Schüth, F., Demuth, D., Zibrowius, B., Kornatowski, J., & Finger, G. (1994). FTIR microscopy with polarized IR radiation for the analysis of SAPO-5 and p-xylene-loaded SAPO-5. Journal of the American Chemical Society, 116(3), 1090-1095. doi:10.1021/ja00082a035.

Cite as: https://hdl.handle.net/11858/00-001M-0000-0024-3E9A-B

Abstract

Using an optimized procedure, large SAPO-5 single crystals (up to 250 X 75 µm) with a very high optical quality could be synthesized. NMR spectroscopy proved the perfect incorporation of silicon on phosphorus sites. IR microscopy with polarized IR radiation revealed that both types of OH groups, with absorption bands at 3627 and 3519 cm^-1, are oriented almost perpendicularly to the crystal c-axis, thus protruding into the 12-membered and the 6-membered ring channels, respectively.
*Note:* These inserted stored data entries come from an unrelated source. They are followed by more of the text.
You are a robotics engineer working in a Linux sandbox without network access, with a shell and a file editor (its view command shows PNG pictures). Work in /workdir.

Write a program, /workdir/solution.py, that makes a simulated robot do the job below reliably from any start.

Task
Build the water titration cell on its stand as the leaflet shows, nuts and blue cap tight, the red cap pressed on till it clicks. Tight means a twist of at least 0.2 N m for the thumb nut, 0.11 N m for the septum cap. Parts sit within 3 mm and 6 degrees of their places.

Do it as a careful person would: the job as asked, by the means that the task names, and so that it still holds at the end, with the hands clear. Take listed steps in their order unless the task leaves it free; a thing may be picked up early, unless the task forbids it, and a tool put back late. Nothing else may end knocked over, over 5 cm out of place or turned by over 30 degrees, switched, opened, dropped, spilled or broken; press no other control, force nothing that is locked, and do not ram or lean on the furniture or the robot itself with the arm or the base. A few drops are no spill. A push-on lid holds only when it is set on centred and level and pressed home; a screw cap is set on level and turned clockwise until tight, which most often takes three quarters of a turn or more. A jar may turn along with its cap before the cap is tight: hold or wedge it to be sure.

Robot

Adsorbed p-xylene reacts with both types of OH groups, giving rise to one broad band for the OH vibration at 3233 cm^-1, which indicates a shift of the proton from the 6-membered ring to the 12-membered ring. From the dichroic ratios of the bands due to the p-xylene, it can be inferred that the long axis of the p-xylene molecule is oriented parallel to the channel axis of the molecular sieve.